Although often overlooked, sexual and reproductive rights must also be upheld through universal health coverage
By Suzanne Ehlers, president and CEO of PAI
As PAI’s CEO, I am often asked why we do this work. Of all the avenues to advance human prosperity and development, why sexual and reproductive health and rights? Why when it seems that in too many countries – the United States included – the political climate is at worst hostile and at best indifferent, to the needs and perspectives of women and girls?
Our answer is always that we believe that when women and girls can make their own choices about when and if to become pregnant, they can transform their lives and their communities.
We believe that the best way to catalyse that transformation is through deep partnership and engagement with civil society and communities who best understand the needs of the people they serve and who are both drivers of accountability and sources of technical expertise.
It is our mission to remove the barriers that stand between women and girls and their sexual and reproductive health and rights, because we understand that at its core, the right to health is about the right to self-determination. That is why the promise of universal health coverage based on a primary healthcare approach is so powerful. Its mandate of health for all, that all people have the promotive, preventive, curative, rehabilitative and palliative health services they need – without exposure to financial hardship – represents the highest political and financial commitment to the fulfilment of health as a human right.

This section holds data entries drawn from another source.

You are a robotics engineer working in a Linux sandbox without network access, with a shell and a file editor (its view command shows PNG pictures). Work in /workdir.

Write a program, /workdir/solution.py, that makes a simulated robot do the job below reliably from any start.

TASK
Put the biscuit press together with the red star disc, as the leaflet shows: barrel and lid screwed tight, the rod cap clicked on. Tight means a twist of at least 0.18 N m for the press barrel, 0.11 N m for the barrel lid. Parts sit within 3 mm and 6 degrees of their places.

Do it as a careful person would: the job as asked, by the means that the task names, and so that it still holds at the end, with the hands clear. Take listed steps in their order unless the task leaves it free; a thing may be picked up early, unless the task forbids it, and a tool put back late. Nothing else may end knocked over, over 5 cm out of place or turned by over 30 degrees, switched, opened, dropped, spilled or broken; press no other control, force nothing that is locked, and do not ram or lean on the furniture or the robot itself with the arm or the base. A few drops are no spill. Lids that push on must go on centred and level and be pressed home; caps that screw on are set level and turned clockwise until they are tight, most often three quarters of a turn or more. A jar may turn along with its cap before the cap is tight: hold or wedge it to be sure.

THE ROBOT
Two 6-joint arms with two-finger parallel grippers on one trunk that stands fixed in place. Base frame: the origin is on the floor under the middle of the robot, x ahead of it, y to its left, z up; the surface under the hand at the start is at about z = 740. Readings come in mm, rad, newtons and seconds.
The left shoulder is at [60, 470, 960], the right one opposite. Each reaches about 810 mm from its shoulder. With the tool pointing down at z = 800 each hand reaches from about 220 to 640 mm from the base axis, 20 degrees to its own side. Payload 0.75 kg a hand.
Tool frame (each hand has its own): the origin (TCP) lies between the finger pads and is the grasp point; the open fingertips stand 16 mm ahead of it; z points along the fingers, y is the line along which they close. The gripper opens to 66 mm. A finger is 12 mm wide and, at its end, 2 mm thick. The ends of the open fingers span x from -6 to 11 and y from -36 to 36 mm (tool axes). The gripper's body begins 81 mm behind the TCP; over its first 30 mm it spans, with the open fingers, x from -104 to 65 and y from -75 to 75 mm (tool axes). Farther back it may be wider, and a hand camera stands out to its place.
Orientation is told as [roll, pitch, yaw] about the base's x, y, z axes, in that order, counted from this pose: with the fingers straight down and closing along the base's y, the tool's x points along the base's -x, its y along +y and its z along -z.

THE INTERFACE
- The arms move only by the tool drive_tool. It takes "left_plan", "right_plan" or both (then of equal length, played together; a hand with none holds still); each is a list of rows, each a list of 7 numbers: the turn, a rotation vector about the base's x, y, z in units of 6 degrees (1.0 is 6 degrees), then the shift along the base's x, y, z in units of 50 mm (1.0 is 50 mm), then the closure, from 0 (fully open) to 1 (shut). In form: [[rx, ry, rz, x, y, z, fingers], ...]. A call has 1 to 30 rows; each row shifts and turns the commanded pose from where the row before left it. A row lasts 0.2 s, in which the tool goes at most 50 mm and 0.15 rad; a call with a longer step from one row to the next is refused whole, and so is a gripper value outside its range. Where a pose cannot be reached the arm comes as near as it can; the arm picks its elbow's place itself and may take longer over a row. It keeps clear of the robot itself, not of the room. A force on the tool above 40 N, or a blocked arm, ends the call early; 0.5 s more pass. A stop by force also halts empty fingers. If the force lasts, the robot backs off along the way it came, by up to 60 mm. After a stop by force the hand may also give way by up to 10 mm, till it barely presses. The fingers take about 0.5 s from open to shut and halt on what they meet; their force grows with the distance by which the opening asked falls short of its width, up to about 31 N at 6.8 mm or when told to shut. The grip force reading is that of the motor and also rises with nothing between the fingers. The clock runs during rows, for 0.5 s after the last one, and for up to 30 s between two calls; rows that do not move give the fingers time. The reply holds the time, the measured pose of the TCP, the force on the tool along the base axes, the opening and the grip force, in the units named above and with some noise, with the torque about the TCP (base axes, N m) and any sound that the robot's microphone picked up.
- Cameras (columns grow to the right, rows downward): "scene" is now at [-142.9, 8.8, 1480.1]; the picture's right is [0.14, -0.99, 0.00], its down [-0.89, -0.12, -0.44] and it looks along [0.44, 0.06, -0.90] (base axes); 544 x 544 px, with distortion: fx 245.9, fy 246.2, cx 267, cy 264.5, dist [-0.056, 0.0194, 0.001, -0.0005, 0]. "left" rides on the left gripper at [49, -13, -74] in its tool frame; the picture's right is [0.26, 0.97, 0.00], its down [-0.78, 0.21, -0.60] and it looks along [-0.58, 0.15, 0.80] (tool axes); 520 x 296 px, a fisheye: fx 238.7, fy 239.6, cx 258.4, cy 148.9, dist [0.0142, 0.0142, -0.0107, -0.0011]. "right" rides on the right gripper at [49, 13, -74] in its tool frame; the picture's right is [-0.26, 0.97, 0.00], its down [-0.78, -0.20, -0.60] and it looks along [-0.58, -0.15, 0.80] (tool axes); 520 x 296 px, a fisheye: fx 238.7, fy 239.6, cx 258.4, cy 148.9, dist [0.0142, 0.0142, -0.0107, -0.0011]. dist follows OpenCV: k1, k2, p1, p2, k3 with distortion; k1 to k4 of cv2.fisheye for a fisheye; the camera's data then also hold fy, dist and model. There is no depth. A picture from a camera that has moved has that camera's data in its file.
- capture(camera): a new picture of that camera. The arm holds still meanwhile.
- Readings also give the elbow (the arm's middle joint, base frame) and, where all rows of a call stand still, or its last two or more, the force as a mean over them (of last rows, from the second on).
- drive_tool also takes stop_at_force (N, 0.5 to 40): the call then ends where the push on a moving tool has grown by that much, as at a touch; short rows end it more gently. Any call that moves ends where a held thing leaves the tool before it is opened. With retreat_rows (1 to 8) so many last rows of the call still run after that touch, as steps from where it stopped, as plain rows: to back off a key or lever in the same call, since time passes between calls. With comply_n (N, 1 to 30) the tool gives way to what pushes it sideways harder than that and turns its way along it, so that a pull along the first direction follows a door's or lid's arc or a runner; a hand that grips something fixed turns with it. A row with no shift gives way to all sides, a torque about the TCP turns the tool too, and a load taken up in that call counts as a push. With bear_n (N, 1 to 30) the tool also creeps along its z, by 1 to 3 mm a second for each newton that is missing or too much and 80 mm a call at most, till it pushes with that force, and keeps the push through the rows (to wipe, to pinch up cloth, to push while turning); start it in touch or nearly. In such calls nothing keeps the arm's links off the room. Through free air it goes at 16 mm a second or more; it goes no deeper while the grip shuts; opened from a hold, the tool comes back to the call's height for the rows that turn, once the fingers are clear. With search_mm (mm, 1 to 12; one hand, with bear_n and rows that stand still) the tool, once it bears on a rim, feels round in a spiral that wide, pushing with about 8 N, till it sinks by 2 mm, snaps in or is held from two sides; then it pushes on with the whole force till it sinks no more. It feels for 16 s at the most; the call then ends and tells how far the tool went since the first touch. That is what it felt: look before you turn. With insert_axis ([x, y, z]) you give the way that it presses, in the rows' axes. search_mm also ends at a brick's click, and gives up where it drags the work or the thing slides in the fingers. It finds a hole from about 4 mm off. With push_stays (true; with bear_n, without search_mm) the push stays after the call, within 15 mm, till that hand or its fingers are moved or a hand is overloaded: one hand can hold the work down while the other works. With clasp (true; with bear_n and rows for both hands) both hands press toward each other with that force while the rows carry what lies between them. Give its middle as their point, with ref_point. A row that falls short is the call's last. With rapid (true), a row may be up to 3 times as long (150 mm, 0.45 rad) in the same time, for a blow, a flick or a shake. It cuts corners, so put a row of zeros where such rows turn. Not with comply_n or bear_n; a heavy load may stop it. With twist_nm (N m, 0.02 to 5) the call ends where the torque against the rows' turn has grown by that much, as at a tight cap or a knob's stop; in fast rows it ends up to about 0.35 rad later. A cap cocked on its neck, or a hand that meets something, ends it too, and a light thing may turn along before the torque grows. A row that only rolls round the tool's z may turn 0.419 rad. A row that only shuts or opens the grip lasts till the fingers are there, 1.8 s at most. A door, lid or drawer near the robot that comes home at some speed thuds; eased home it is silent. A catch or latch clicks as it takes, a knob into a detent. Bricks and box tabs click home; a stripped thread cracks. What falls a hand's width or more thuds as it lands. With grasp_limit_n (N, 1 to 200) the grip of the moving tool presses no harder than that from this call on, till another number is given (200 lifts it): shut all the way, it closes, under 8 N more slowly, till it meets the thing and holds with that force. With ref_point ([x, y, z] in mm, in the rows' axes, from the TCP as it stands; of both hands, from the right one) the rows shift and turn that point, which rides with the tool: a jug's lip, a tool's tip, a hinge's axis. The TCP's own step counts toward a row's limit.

At PAI, we also see in universal health coverage an integrated, people-centred expression of many of the solutions we seek as a reproductive rights organisation:
Meeting the unmet needs of the 214 million women globally who do not want to become pregnant but are not using contraception;
Providing respectful, confidential, culturally appropriate – and integrated – care for all people but especially women and girls, young people and other vulnerable populations;
Increasing the availability, affordability and quality of sexual and reproductive health services and supplies,
including improving the range and availability of contraceptive methods; and
Reducing reliance on donor funds for health and increasing country ownership of family planning.
It is clear: the achievement of universal health coverage and the fulfillment of sexual and reproductive health and rights are part of the same equation.
Within that equation, we see primary health care as a critical entry point. As the foundation of the healthcare system, strong primary healthcare systems can ensure equitable coverage, increase access and improve the quality of services that citizens receive. Additionally, a primary healthcare approach includes awareness and address of the social, economic and environmental determinants of health, which are drivers of inequity affecting the health and well-being of women and girls.
Unsurprisingly then, primary healthcare systems are instrumental in meeting the needs of women and girls. Contraceptive services, antenatal and postnatal care, vaccines and nutrition support for infants can all be provided at the primary healthcare level in a high-performing system – helping to accelerate the achievement of the Sustainable Development Goals.
Gaps in the system
Unfortunately, according to the Tracking Universal Health Coverage: 2017 Global Monitoring Report, “at least half the world’s population still lacks access to essential health services. Furthermore, some 800 million people spend more than 10% of their household budget on health care, and almost 100 million people are pushed into extreme poverty each year because of out-of-pocket health expenses.”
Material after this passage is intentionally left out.